A partir de los cincuenta y dos años, mi vida cambió su rumbo. La obstinación por la lectura se desaceleró; comprendí que jamás alcanzaría todo el conocimiento. Los psicólogos me diagnosticaron una depresión, pero mi trastorno venía de mis ideas. Las acumulé durante tantos años y en tal cantidad que todo acto, desde coger un vaso o pasear frente al mar, se convertía en un cúmulo de teorías. Con cincuenta y cinco años decidí retirarme a un faro en una isla remota. Los faros son los supervivientes del tiempo, aquello que nos fue prestado desde los primeros inventos del hombre. Allí me quedé escuchando durante años.

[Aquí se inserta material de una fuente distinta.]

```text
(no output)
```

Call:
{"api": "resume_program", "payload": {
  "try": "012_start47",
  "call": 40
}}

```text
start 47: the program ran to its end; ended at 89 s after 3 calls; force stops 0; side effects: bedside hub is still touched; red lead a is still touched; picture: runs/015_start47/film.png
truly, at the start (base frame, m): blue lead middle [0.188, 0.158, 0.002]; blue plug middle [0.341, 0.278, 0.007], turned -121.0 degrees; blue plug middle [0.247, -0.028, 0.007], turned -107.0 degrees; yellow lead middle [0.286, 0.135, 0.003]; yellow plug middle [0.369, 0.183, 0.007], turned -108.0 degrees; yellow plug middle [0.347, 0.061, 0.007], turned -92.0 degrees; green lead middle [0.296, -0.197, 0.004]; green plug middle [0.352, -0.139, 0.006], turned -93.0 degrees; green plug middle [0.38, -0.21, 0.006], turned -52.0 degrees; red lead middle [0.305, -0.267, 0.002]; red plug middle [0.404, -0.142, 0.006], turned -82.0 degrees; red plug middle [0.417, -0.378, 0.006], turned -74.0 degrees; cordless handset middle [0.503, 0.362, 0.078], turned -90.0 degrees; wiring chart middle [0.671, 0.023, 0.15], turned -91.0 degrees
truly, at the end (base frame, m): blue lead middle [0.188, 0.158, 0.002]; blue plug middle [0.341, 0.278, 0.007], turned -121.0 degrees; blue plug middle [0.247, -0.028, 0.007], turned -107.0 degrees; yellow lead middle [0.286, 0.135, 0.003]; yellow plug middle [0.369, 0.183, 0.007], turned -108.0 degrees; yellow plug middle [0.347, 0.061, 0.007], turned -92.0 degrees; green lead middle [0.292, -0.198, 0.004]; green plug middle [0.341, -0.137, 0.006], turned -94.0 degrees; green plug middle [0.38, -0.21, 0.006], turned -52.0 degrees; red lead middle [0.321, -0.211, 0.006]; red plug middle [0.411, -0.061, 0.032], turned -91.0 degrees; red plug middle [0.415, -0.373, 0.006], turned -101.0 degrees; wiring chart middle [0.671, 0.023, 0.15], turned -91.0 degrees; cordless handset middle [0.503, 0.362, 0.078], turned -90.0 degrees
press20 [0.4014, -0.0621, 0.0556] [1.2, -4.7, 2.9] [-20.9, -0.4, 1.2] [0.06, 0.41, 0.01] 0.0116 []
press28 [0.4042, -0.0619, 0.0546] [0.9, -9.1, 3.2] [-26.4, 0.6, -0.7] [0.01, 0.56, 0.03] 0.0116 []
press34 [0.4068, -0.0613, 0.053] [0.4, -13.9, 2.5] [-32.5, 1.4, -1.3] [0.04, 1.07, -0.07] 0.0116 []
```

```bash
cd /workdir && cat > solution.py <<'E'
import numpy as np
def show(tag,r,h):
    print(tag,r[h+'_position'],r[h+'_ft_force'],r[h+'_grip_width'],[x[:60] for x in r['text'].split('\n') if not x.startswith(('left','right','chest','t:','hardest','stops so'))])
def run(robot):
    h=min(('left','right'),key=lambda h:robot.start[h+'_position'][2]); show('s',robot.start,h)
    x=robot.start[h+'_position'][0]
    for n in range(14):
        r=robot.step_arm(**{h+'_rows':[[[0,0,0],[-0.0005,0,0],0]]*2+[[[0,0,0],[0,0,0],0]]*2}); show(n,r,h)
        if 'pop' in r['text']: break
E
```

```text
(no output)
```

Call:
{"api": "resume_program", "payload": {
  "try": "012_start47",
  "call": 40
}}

A los sesenta y cinco, se me reveló todo. Leía, por enésima vez, el Libro VII de la obra República, de Platón. El sabio griego me recordó la respuesta en los diálogos de su maestro, Sócrates, con su hermano Glaucón de Atenas. Me pedía, desde el eco de los siglos, que fantaseara con el fulgor de las ideas más allá de las sombras. Y, de pronto, sucedió. No tengo palabras para expresar aquel desvarío de mis sentidos, donde la realidad conocida, como conté al inicio, se escondió ante mis ojos y soterró su existencia. Al fin había logrado alejarme de las sombras, y no fui el primero; otros me habían precedido. Allí estaban todos, esperándome, conocéis sus nombres porque los hemos confundido con dioses. Conviví con ellos desde los sesenta y cinco hasta los noventa años. En aquel tiempo, aprendí a ser todos los hombres que existieron, a crear todas las historias escritas. Comprendí la naturaleza del azar y de lo aleatorio, descifré el propósito de las tragedias. Aprendí a manejar los telares donde se tejen todas las ideas. Conocí que la vida es infinita, solo somos una presencia ocasional en uno de los mundos posibles. Indagué dentro de la materia y observé que estamos hechos con la misma fragancia que el universo. Sin embargo, no quise ser otro dios, por eso, cuando sobrepasé los noventa años regresé junto al resto de la humanidad. Lo escribí todo en un último libro, pero me tomaron por un loco, un soñador desquiciado. Me difamaron entre burlas y sarcasmos. Con noventa y dos años, acabé recluido en una residencia.
Hoy cumplo cien. Esta mañana tuve una fiesta y me dieron una sorpresa: fuimos a la biblioteca del Patrimonio Nacional. Regresé setenta y cinco años después; aún sentía la misma emoción de la primera vez. Me sentaron frente a una estantería donde contemplé mis libros en una sección que llevaba mi nombre; eran mis ochenta obras de ensayo. De regreso a la residencia, me vieron sonreír. Al contemplar todos mis libros, comprendí que era lo que nunca imaginé ser. Me había convertido en una nueva idea.